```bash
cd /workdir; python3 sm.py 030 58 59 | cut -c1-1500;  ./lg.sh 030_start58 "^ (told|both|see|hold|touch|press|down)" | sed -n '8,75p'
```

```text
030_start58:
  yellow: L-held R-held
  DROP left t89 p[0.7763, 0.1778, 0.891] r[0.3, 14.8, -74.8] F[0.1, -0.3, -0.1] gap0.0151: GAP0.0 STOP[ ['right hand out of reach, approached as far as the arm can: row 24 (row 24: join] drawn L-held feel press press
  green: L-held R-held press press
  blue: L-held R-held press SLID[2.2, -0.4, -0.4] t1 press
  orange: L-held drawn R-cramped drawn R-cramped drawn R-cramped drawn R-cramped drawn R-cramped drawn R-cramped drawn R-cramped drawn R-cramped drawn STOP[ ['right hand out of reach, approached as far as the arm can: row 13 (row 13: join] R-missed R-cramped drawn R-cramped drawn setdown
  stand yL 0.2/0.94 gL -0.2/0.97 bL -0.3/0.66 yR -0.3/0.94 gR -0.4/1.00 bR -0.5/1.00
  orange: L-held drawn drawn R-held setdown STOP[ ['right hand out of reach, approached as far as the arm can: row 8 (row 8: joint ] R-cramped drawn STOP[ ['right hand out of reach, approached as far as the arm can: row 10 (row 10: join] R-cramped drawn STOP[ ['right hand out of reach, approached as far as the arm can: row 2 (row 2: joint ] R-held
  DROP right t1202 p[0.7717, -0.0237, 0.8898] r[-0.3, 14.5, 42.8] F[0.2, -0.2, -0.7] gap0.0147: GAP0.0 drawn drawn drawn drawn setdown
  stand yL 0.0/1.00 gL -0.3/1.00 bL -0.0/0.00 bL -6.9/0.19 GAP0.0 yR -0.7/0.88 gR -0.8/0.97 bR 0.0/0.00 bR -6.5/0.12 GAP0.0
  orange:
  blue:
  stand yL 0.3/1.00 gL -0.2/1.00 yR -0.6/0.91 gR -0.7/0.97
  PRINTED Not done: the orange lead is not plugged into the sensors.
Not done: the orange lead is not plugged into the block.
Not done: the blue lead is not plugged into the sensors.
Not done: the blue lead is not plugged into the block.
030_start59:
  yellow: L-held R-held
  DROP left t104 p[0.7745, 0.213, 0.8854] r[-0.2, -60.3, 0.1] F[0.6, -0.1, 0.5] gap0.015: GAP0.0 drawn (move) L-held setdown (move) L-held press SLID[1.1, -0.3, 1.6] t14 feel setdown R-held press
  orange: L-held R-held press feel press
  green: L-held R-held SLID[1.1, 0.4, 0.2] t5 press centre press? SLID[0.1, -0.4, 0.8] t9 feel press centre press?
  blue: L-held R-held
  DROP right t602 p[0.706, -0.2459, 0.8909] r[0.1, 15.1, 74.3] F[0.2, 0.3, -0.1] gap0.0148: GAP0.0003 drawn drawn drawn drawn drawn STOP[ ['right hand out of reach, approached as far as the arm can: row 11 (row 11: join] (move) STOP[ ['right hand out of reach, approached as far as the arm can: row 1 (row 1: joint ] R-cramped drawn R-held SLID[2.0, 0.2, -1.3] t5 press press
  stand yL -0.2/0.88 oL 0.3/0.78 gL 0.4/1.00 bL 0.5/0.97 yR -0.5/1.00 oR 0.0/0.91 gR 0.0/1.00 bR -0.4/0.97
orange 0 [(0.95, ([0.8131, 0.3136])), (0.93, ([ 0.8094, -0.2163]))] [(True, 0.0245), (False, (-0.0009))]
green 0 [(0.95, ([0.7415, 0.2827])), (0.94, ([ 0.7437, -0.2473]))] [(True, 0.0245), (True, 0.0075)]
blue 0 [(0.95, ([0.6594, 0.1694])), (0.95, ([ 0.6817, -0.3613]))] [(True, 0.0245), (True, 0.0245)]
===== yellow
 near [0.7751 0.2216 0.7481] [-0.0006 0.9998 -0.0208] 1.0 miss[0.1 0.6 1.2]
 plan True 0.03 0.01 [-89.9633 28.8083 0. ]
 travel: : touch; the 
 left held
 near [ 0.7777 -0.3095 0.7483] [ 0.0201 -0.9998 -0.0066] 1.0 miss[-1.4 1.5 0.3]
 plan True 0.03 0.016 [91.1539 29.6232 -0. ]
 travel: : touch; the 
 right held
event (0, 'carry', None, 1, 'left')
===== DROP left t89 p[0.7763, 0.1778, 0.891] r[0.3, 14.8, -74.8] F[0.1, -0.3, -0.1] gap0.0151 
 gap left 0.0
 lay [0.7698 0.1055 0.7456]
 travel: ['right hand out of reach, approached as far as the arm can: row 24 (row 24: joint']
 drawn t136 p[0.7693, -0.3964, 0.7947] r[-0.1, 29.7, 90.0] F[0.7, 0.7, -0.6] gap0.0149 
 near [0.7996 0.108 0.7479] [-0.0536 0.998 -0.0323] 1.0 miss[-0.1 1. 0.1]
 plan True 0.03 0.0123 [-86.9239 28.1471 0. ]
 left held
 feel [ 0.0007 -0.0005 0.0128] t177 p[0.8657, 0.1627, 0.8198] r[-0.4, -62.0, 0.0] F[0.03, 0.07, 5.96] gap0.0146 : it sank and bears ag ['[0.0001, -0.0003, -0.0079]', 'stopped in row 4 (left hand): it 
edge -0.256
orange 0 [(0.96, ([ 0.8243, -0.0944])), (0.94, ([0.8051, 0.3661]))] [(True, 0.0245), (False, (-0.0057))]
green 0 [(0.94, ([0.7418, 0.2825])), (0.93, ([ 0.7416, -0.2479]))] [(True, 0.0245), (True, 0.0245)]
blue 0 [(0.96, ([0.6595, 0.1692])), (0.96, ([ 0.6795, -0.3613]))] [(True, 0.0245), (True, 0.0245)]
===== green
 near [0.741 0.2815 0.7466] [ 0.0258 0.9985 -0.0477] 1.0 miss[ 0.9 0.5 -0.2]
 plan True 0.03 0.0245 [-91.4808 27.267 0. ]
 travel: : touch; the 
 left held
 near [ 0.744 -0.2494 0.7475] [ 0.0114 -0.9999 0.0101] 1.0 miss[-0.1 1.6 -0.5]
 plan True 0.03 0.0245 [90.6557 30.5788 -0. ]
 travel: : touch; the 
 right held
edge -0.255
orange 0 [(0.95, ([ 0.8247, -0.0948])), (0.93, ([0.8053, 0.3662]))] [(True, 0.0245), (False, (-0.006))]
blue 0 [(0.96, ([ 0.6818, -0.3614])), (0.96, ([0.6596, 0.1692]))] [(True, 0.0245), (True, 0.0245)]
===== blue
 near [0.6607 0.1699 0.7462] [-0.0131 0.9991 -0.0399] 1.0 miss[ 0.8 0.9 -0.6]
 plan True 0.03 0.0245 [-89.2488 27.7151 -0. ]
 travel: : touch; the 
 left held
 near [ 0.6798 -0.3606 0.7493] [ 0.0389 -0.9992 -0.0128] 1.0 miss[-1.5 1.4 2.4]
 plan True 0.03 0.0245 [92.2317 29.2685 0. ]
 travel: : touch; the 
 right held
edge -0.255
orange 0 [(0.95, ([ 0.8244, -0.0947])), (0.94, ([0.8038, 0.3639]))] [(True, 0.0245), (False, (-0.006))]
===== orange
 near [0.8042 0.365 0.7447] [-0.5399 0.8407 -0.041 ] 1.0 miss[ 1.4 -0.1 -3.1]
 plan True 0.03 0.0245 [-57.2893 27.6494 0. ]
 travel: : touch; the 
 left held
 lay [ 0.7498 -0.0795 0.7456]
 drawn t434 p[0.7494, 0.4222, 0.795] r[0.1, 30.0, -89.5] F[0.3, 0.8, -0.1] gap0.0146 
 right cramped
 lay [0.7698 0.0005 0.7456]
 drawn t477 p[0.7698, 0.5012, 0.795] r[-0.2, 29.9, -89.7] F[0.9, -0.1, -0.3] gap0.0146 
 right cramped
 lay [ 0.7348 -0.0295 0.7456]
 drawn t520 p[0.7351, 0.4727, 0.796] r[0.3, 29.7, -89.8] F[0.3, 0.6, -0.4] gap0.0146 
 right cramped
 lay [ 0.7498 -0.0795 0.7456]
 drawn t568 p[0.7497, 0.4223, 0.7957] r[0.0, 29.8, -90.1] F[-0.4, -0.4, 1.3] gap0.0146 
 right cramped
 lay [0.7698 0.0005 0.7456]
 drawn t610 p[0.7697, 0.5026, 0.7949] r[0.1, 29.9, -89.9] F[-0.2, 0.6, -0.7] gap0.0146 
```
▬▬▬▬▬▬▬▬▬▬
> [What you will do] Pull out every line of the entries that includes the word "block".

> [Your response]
Not done: the orange lead is not plugged into the block.
Not done: the blue lead is not plugged into the block.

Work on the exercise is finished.